Malvinder Singh of Ranbaxy Laboratories, India's largest drugmaker then was looking to enter biosimilars (It was then called bio-generics). He found a willing partner in Chigurupati and first struck a partnership with him by taking a 10 percent stake in Zenotech. Within a year, he raised the stake to 45 percent by paying Rs 234 crore in 2007.
Singh didn't stop there. He signed a definitive agreement, under which Ranbaxy would raise its stake further by buying shares of promoters at Rs 160 per share through a preferential allotment by Zenotech. Ranbaxy acquired a further 2.20 percent in January 2008 through an open offer at Rs. 160 per share.
The deal stipulated that Zenotech develop and make regulatory filings for 11 oncology products while Ranbaxy would be responsible for marketing generic versions of the drugs in the US and Canada.
But Singh brothers soon sold Ranbaxy to Japanese drug maker Daiichi Sankyo, and Daiichi reduced the offer to Rs. 113.62 per share. Chigurupati cried foul and started challenging the open offer in various courts. Daiichi was acquired by Sun Pharma.
Meanwhile, the biosimilar business of Ranbaxy never really took off and Zenotech simply crumbled.

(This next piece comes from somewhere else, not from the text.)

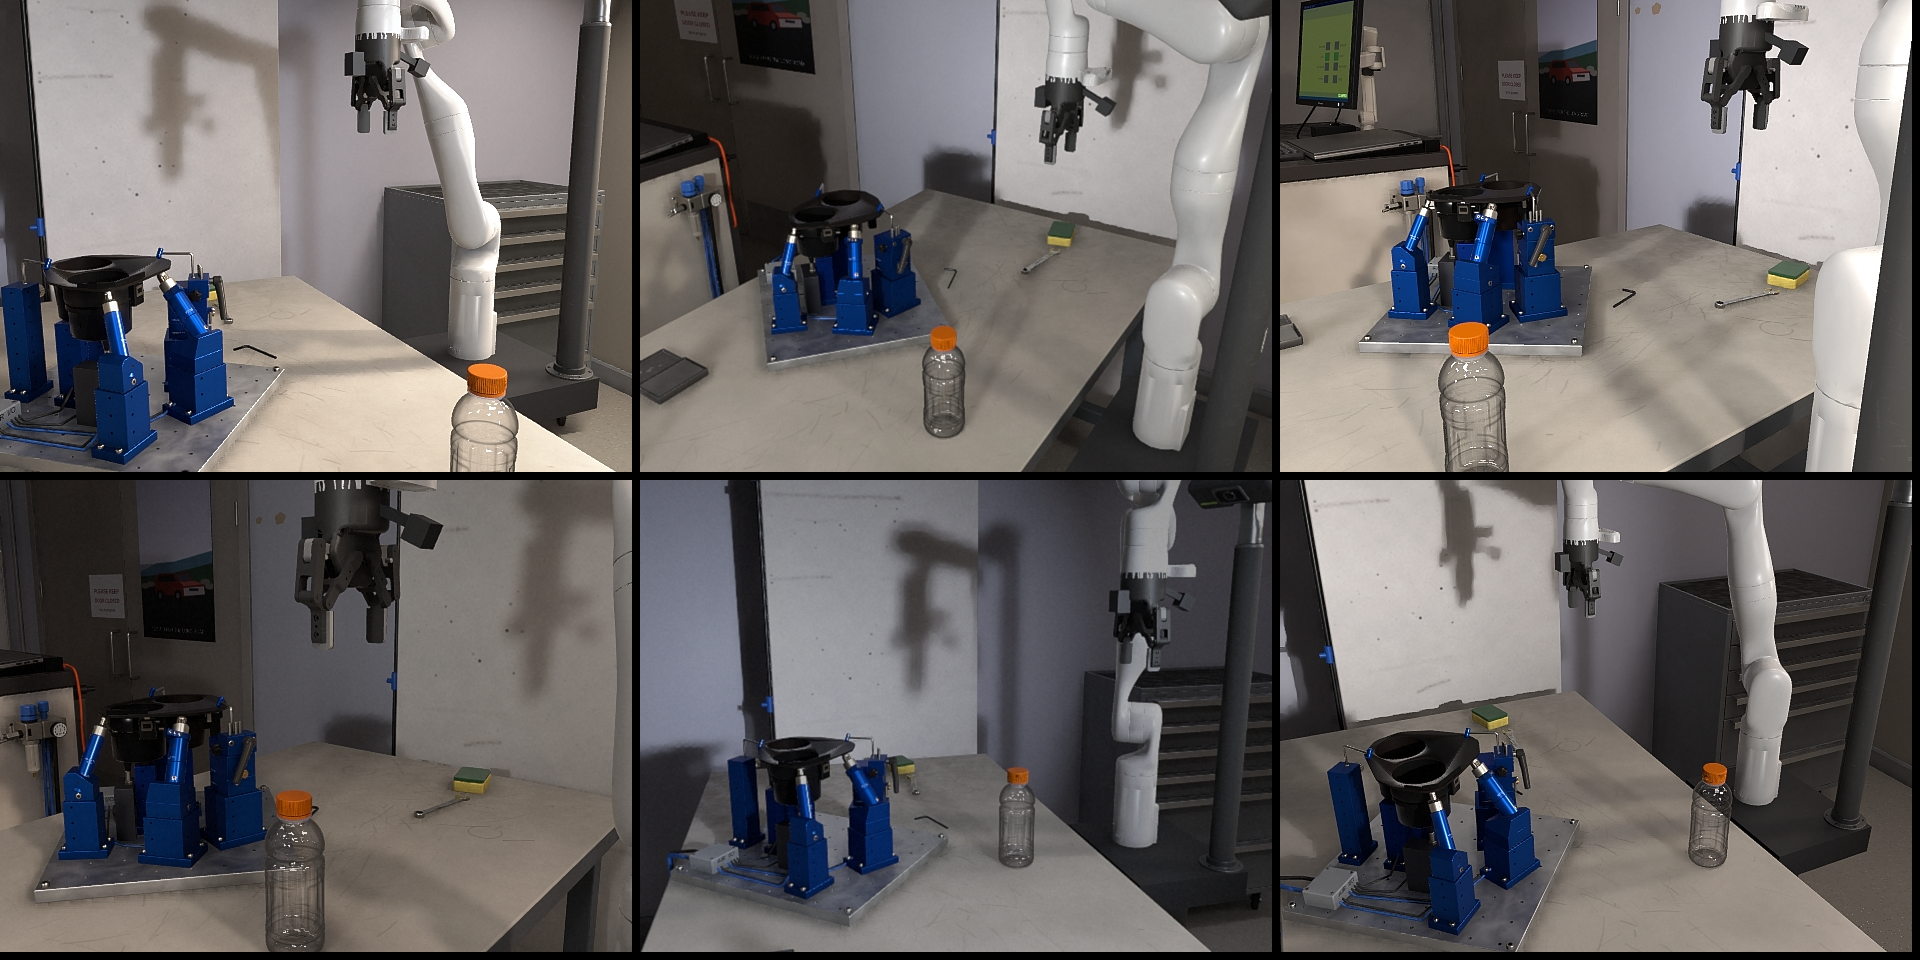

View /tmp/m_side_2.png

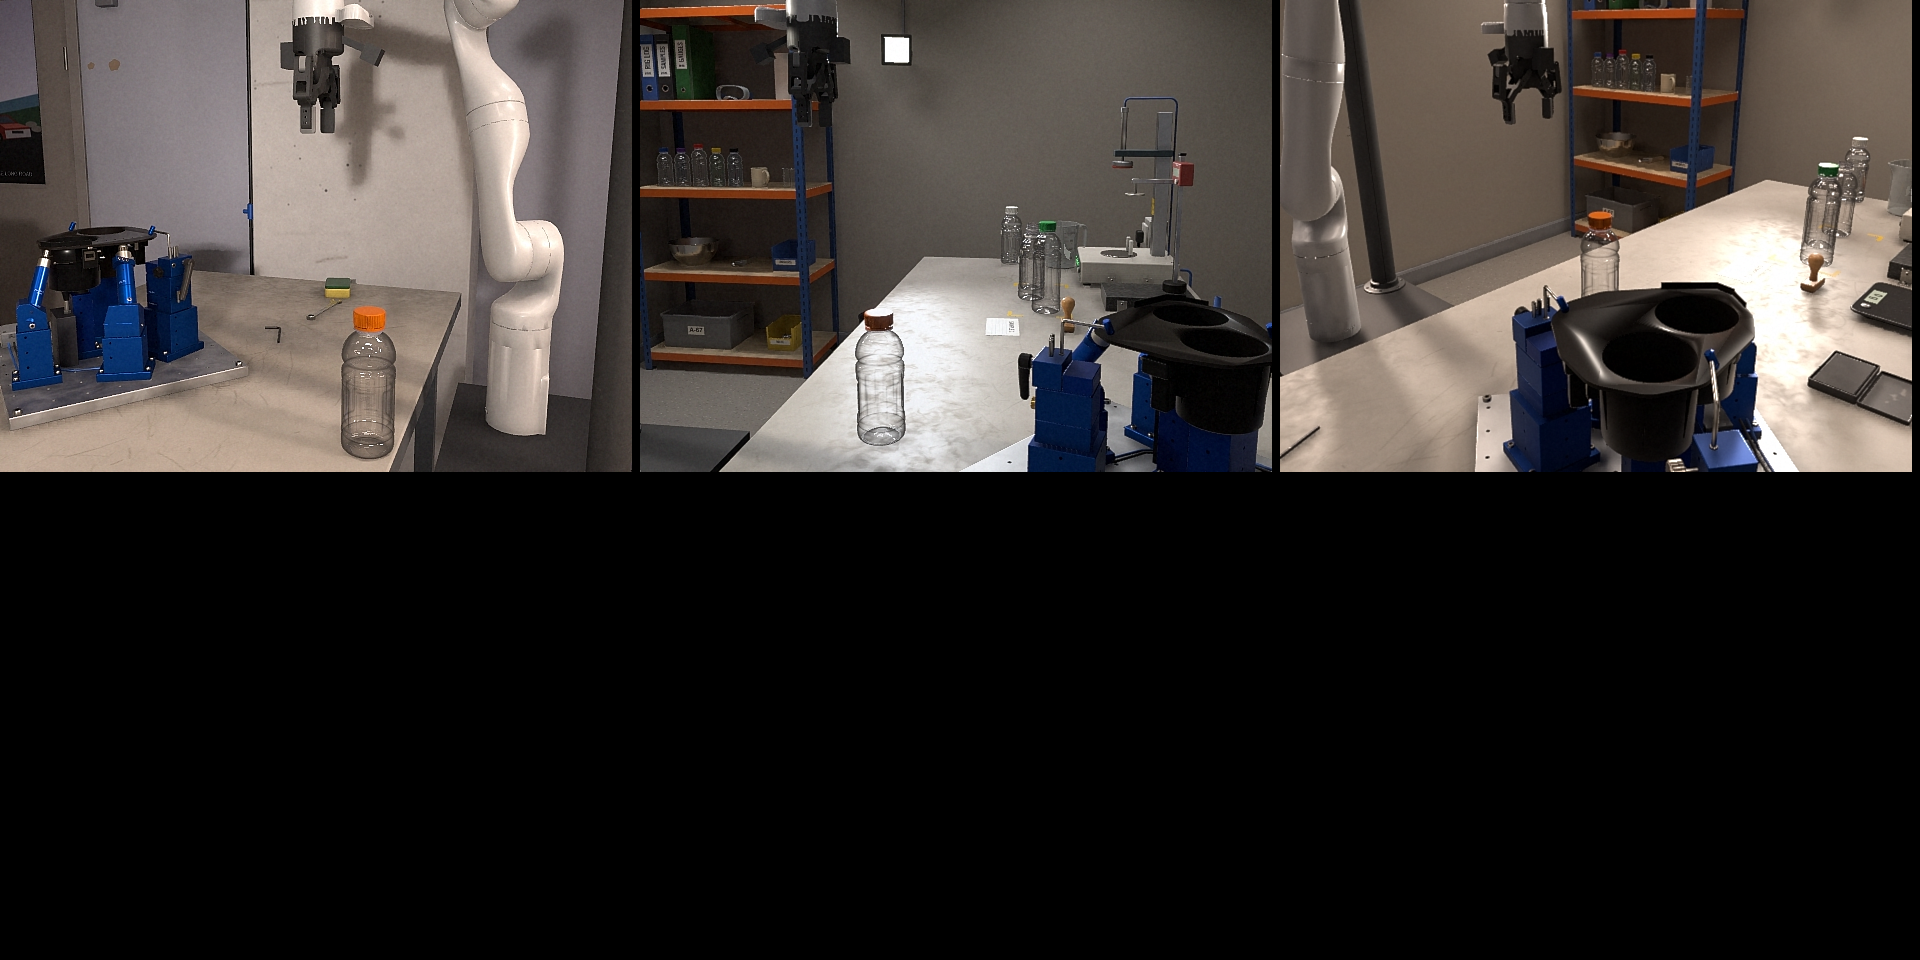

Chigurupati was forcefully evicted from Zenotech later by Daiichi.
"It was a disastrous acquisition for Ranbaxy," said an executive who also runs a vaccine company in the vicinity of Zenotech plant at Genome Valley in Hyderabad.
Losing focus and life
The deal with Ranbaxy made Chigurupati an overnight billionaire. Flush with cash he went on to acquire and set up at least a dozen companies.
The list included a local area bank, an asset management company, a contact lenses firm, a seed company, a sugar mill, 24x7 Telugu news channel, film production, real estate and a blood protein company.
He lived in a plush locality (even by American standards) of Jupiter, Florida, and travelled frequently to India to manage companies here.
Beneath all that glitter, things were falling apart.
People close to him said he lost focus, and his bets on most businesses went horribly wrong.
He defaulted on salaries to hundreds of employees. People working at his contact lenses' company and news channel were on the roads, protesting before his office for payment of dues.
At least two employees in the news channel were said to have committed suicide due to financial difficulties after they lost jobs.
"He relied on shady people to run the affairs for him, his eccentric ways and his unsavoury personal relationships have all undone him," said a person who knew Chigurupati for years.
He was essentially taking out money from one company, to pay salaries in the other. He was also borrowing money from outside, the person above said.
"His wife, aware of mismanagement, took charge of assets, bank accounts and even power to write cheques. He was in a cash crunch situation. His murder may have been linked to non-repayment of Rs 4.5 crore loan he took from this person called Rakesh Reddy," the person above added.
In all his businesses, Hemarus Therapeutics, that makes blood proteins, such as Hemophilia Factor IX for treating Hemophilia B patients, Fibrin sealant used in surgery and Factor VIII for Hemophilia A, is the only one that's doing okay.
But his murder and how his niece was involved as is alleged remain a mystery.